Hello, is the simulation asynchronous?

Please fill the custom gym env template completely. If you want a full video serie of SB3 and car racing (with open source code), you can take a look at: https://www.youtube.com/watch?v=ngK33h00iBE&list=PL42jkf1t1F7dFXE7f0VTeFLhW0ZEQ4XJV

Edited version: https://www.youtube.com/watch?v=jXVUig0muFI

araffin avatar Dec 18 '22 13:12 araffin

It is not asynchronous. It is from gym_ torcs , I did not modify it.

class TorcsEnv(gym.Env):
    terminal_judge_start = 500  # Speed limit is applied after this step
    # [km/h], episode terminates if car is running slower than this limit
    termination_limit_progress = 5
    default_speed = 50

    initial_reset = True

    def __init__(self):
        self.vision = False
        self.throttle = False
        self.gear_change = False

        self.initial_run = True

        # launch torcs
        os.system('pkill torcs')
        time.sleep(0.5)
        if self.vision is True:
            os.system('torcs -nofuel -nodamage -nolaptime  -vision &')
        else:
            os.system('torcs  -nofuel -nodamage -nolaptime &')
        time.sleep(0.5)
        os.system('sh autostart.sh')
        time.sleep(0.5)

        """
        # Modify here if you use multiple tracks in the environment
        self.client = snakeoil3.Client(p=3101, vision=self.vision)  # Open new UDP in vtorcs
        self.client.MAX_STEPS = np.inf

        client = self.client
        client.get_servers_input()  # Get the initial input from torcs

        obs = client.S.d  # Get the current full-observation from torcs
        """
        if self.throttle is False:
            self.action_space = spaces.Box(low=-1.0, high=1.0, shape=(1,))
        else:
            self.action_space = spaces.Box(low=-1.0, high=1.0, shape=(2,))

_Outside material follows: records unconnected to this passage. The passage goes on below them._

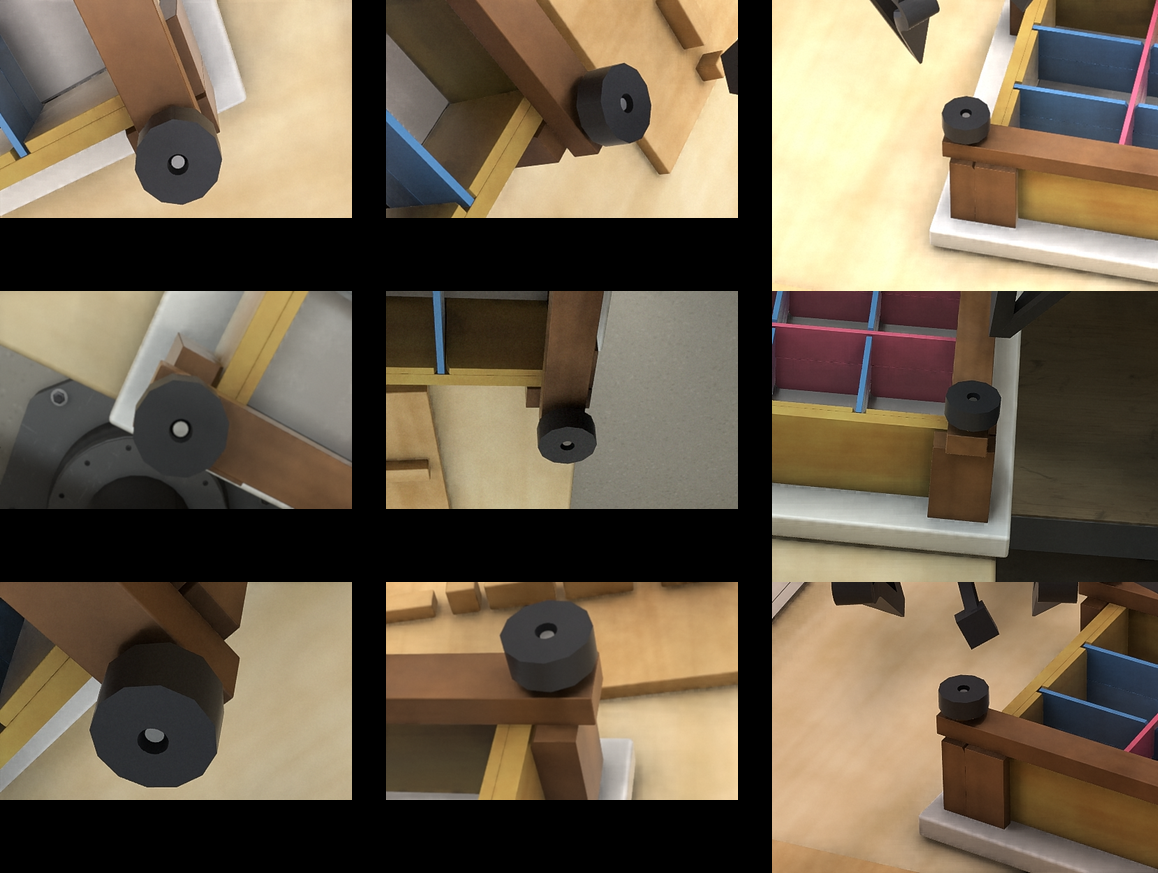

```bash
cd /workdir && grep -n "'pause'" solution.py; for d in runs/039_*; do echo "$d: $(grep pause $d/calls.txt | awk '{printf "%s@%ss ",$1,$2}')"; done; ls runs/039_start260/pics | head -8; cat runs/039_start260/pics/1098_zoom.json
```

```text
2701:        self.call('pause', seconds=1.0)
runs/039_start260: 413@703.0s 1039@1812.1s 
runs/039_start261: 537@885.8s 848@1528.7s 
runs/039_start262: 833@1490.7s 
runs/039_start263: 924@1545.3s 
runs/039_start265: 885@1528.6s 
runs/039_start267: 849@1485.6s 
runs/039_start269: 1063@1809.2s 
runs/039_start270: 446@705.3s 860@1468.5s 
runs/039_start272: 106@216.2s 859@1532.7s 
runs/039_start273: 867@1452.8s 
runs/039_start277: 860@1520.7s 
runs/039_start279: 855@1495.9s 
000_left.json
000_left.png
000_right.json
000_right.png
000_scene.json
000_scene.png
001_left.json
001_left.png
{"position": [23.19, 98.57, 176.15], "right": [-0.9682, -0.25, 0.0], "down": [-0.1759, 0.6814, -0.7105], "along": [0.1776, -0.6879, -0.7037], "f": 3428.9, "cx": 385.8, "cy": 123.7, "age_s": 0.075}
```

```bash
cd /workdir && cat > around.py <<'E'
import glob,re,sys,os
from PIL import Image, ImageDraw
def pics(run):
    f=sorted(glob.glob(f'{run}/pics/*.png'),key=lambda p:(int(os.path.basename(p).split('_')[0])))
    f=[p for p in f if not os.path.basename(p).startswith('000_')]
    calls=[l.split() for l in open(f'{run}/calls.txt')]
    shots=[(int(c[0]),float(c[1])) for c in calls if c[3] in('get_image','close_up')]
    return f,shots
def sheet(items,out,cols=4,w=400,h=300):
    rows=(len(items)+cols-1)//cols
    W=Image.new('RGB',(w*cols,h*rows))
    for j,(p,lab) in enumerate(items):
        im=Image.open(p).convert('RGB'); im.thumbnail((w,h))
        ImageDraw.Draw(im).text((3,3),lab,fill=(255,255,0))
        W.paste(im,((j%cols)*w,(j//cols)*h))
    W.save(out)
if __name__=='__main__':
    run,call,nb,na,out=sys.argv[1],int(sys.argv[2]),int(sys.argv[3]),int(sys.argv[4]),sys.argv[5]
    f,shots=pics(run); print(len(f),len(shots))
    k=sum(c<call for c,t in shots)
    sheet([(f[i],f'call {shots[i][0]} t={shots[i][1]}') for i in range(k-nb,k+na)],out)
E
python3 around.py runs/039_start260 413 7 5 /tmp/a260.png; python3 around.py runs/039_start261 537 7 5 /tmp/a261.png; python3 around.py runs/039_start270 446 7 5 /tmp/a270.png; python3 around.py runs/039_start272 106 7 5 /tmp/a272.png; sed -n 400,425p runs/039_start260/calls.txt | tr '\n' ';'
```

        if self.vision is False:
            high_list = [1. for _ in range(5)]  # focus
            high_list += [np.inf for _ in range(3)]  # speedX, Y, Z
            high_list += [1. for _ in range(36)]  # opponents
            high_list += [np.inf]  # rpm
            high_list += [1. for _ in range(19)]
            high_list += [np.inf for _ in range(4)]
            high = np.array(high_list)

            low_list = [0. for _ in range(5)]
            low_list += [-np.inf for _ in range(3)]
            low_list += [0. for _ in range(36)]
            low_list += [-np.inf]
            low_list += [0. for _ in range(19)]
            low_list += [-np.inf for _ in range(4)]
            low = np.array(low_list)
            self.observation_space = spaces.Box(low=low, high=high)
        else:
            # TODO: vision obs space
            high = np.array(
                [1., np.inf, np.inf, np.inf, 1., np.inf, 1., np.inf, 255])
            low = np.array(
                [0., -np.inf, -np.inf, -np.inf, 0., -np.inf, 0., -np.inf, 0])
            self.observation_space = spaces.Box(low=low, high=high)

    def step(self, u):
        # convert thisAction to the actual torcs actionstr
        client = self.client

        this_action = self.agent_to_torcs(u)

        # Apply Action
        action_torcs = client.R.d

        # Steering
        action_torcs['steer'] = this_action['steer']  # in [-1, 1]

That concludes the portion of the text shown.